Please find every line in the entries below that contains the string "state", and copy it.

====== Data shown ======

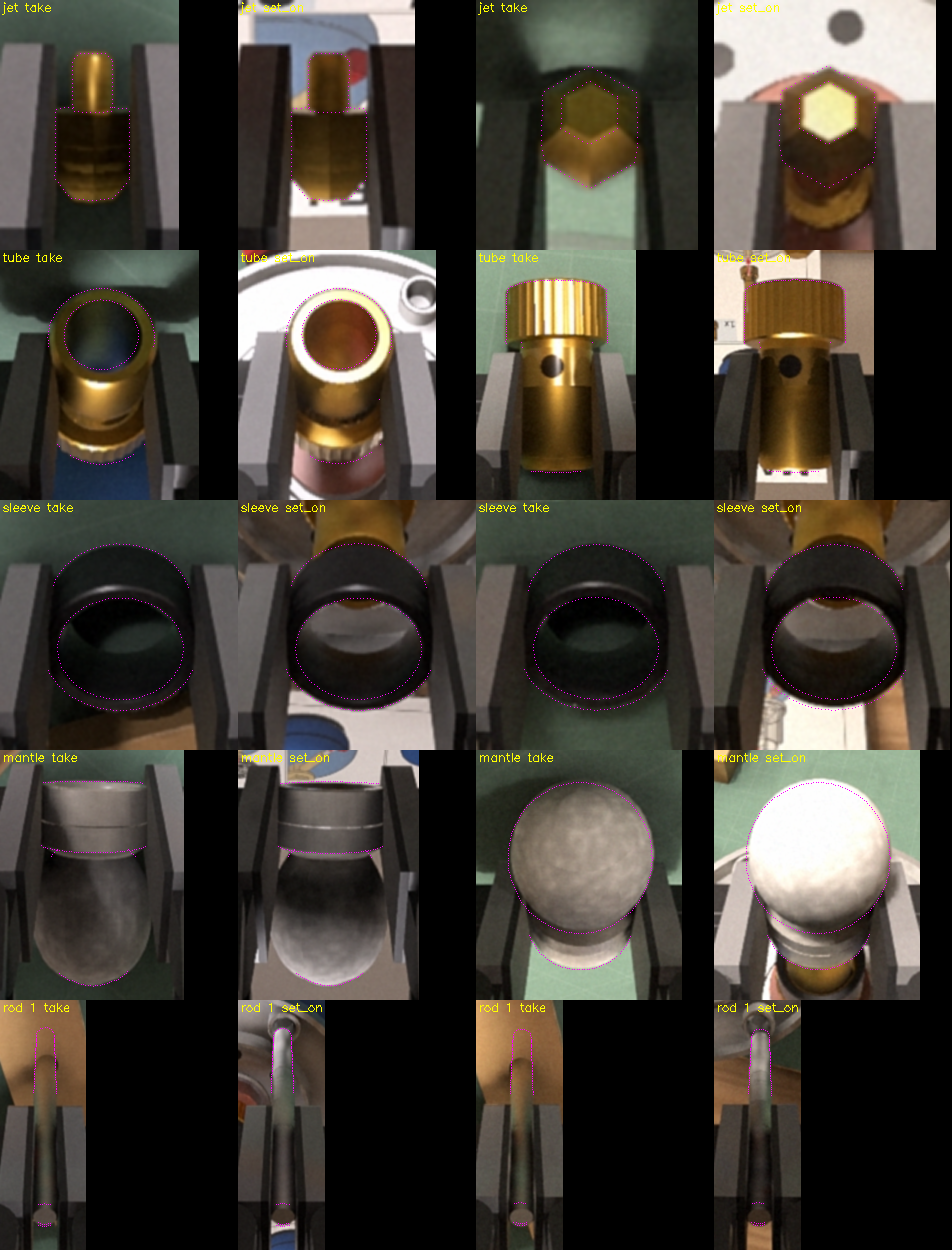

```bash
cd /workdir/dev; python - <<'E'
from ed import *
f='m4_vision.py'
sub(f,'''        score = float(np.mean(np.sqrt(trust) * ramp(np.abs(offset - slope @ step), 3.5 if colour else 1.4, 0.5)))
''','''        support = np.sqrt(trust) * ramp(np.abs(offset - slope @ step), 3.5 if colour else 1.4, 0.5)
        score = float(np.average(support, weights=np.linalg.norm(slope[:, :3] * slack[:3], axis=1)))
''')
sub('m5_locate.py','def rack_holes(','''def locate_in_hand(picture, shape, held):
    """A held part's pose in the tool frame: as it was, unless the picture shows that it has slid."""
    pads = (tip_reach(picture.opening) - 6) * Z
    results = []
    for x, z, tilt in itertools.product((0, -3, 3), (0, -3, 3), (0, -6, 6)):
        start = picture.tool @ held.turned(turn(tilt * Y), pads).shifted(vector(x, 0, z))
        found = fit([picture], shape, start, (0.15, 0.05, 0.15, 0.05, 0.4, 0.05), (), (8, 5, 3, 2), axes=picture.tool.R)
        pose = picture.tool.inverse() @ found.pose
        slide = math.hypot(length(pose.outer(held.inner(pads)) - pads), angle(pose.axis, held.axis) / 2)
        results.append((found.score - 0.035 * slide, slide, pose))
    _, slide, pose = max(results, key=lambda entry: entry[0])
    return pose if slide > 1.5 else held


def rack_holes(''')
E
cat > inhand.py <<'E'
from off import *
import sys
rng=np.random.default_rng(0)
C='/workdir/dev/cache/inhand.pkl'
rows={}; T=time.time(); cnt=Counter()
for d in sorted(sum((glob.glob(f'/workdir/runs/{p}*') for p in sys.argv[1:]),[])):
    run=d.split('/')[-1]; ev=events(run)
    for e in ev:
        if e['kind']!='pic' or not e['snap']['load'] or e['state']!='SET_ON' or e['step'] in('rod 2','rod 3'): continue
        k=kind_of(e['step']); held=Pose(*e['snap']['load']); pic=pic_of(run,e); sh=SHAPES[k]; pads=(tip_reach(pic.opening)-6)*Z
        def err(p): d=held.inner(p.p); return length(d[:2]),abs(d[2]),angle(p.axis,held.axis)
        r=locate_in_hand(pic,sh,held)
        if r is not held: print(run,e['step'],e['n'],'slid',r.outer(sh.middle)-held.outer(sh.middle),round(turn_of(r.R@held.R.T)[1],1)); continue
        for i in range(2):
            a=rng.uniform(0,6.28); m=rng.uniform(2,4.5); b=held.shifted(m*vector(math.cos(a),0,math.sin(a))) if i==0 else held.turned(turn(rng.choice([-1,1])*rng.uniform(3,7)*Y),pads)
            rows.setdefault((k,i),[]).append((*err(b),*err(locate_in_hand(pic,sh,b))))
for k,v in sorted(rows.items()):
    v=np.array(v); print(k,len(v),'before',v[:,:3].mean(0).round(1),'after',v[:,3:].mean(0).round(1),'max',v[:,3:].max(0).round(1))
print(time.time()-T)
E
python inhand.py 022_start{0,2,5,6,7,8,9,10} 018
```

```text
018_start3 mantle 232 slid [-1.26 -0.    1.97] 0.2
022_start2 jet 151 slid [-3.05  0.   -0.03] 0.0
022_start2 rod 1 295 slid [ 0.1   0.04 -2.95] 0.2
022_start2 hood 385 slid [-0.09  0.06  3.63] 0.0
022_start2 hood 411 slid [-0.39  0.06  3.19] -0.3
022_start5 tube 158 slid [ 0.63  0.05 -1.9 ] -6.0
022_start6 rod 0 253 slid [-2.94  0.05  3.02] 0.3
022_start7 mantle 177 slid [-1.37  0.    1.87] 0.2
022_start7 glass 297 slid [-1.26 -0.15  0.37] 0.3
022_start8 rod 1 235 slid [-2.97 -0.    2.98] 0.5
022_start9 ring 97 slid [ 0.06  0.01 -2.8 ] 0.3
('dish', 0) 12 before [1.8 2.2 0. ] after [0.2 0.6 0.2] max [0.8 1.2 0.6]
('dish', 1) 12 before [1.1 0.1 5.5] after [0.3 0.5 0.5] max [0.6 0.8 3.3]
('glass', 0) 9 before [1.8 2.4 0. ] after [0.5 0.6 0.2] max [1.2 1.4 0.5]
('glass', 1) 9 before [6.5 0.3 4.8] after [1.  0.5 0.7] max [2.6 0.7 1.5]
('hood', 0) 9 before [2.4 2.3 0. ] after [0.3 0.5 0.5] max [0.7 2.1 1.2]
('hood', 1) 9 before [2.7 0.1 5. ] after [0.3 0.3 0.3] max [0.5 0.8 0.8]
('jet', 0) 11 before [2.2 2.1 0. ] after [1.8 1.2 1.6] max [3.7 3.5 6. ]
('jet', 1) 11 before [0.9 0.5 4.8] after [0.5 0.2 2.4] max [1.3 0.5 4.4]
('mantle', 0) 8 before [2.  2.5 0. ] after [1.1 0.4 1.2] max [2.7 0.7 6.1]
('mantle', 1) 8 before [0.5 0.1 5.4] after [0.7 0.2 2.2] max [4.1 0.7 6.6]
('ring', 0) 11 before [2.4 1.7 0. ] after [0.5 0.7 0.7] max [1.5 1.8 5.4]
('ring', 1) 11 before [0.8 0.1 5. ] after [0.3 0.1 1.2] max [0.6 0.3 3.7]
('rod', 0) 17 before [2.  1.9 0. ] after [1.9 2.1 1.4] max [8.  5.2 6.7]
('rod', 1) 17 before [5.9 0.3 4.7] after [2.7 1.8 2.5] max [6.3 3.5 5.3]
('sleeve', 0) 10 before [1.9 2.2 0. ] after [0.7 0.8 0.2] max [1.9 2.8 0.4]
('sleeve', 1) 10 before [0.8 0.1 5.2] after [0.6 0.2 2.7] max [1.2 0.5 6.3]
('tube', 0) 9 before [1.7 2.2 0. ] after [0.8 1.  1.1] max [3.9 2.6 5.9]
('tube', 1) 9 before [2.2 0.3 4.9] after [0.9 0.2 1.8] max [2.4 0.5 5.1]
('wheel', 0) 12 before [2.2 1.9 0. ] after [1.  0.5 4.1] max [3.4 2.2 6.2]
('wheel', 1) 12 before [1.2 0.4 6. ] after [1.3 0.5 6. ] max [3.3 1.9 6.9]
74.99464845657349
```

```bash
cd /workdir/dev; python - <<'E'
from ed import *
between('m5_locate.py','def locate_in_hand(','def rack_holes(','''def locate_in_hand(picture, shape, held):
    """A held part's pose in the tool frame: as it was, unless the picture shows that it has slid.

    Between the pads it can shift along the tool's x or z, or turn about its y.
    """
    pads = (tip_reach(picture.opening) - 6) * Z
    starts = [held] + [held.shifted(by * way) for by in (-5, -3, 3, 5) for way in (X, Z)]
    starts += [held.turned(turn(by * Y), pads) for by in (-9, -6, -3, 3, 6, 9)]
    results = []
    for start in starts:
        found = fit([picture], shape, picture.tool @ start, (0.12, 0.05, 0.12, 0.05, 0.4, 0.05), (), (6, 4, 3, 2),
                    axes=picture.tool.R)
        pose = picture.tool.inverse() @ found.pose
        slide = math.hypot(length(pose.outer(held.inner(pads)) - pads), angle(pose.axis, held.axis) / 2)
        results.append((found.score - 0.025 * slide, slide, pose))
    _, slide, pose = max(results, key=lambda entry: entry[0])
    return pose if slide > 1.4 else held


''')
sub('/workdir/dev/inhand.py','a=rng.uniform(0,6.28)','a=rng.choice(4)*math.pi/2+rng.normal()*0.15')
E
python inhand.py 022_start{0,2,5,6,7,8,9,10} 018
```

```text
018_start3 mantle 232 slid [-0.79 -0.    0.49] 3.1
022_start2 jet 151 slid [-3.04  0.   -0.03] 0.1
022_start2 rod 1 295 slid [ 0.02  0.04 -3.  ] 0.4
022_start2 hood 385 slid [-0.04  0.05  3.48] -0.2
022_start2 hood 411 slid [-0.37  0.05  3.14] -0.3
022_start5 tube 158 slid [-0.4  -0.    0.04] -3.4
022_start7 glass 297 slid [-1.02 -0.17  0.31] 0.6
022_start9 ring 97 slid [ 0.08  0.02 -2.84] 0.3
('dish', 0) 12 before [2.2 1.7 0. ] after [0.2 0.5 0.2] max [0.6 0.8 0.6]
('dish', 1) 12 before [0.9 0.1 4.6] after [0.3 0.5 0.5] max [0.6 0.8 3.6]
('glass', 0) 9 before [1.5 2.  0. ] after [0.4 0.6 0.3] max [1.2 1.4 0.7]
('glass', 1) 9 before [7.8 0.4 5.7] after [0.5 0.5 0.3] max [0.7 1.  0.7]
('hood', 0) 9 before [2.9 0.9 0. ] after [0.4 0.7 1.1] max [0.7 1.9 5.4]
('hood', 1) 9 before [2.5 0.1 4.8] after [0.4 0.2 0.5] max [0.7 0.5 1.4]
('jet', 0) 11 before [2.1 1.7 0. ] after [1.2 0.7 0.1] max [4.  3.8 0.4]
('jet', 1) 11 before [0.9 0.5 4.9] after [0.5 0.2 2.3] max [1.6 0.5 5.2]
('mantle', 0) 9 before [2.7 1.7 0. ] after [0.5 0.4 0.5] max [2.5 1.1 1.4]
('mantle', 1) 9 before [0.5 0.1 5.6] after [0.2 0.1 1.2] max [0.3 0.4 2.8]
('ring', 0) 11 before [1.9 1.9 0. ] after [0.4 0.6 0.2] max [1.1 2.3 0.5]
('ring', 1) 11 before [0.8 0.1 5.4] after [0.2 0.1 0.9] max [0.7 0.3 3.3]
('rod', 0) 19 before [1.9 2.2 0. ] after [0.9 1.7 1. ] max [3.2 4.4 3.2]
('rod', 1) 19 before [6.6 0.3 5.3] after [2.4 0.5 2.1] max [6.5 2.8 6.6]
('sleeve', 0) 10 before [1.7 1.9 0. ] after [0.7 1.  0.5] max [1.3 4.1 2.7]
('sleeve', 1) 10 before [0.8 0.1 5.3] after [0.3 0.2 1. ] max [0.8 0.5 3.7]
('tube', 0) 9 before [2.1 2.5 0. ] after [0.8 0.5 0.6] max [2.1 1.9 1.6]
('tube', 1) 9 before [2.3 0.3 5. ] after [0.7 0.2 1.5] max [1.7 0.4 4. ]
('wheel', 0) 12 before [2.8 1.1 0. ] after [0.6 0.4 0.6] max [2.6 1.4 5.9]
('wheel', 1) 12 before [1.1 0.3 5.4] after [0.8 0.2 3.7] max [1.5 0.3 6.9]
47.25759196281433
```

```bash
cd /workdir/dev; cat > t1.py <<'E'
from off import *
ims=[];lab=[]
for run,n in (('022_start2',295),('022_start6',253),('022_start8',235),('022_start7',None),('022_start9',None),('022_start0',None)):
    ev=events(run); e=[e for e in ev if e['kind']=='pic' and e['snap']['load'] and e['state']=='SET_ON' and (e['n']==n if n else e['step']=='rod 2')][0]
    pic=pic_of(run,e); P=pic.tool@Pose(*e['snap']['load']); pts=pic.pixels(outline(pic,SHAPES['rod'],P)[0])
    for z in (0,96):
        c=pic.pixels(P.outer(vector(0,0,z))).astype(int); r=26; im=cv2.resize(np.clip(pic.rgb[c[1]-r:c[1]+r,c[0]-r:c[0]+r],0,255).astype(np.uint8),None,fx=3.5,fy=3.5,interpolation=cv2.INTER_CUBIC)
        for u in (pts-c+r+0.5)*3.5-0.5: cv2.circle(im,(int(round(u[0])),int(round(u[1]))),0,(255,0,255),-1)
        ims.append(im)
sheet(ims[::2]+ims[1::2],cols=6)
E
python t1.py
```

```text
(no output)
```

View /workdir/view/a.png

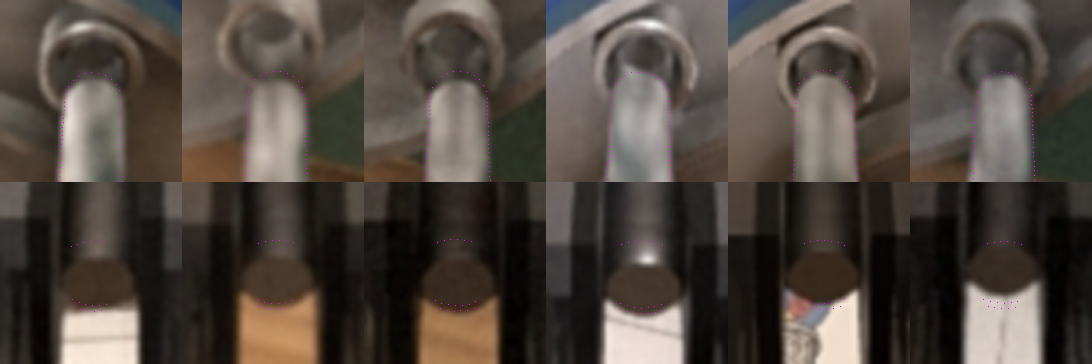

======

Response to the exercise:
        if e['kind']!='pic' or not e['snap']['load'] or e['state']!='SET_ON' or e['step'] in('rod 2','rod 3'): continue
    ev=events(run); e=[e for e in ev if e['kind']=='pic' and e['snap']['load'] and e['state']=='SET_ON' and (e['n']==n if n else e['step']=='rod 2')][0]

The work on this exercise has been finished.